Let them eat oil
Christian Century, March 22, 2003 by Paul Jeffrey
Payments made by oil companies to governments in most of the world are public knowledge. Yet Angola has included confidentiality clauses in most oil contracts, and the companies know they'll pay a price if they break the contracts by going public. When British Petroleum suggested it might voluntarily do so early last year, dos Santos told the company it would lose its Angolan investments. Angola's current seat on the UN Security Council makes it less likely that Washington and London, who are looking for votes and dependable fuel sources, will pressure Luanda to clean up its house.
So it's up to people in the rest of the world to press the oil companies, and the banks that finance the deals, into revealing what they're paying.
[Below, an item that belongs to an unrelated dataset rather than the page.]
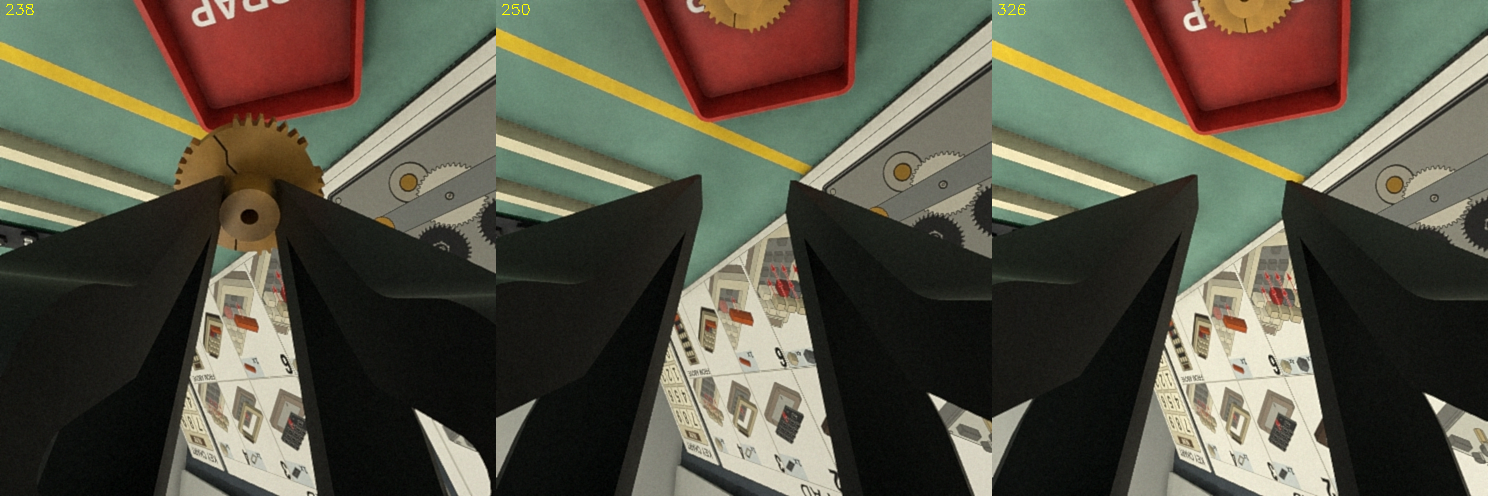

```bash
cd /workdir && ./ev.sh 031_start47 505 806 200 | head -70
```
In the U.S. that money is included in oil company financial reports required by the Securities and Exchange Commission, but it's lumped collectively under "Rest of World." The SEC has the power, if it were pushed to do so by church leaders and rights activists, to order the companies to break out Angola from the pack.
Economic pressure from Europe and North America helped end the war in Angola. A campaign against conflict diamonds, those diamonds mined in rebel-held areas, helped cut into Savimbi's funding and made him vulnerable to the Angolan military's final campaign. Many churches joined the worldwide diamond boycott. Now it's time to turn the same moral pressure on the oil companies and their banking partners, both in Angola and in other resource-rich countries where wealthy elites skim off the profits and leave their people to starve.
In the United Kingdom, church groups like Christian Aid and the Catholic Agency for Overseas Development have joined with Global Witness to pressure their government to compel companies to make known what they pay. A similar effort is needed in the United States and Canada. Otherwise, wholesale state robbery will persist unabated in Angola, and we'll continue passing the plate to pay for feeding the victims.
Paul Jeffrey is a United Methodist missionary in Central America.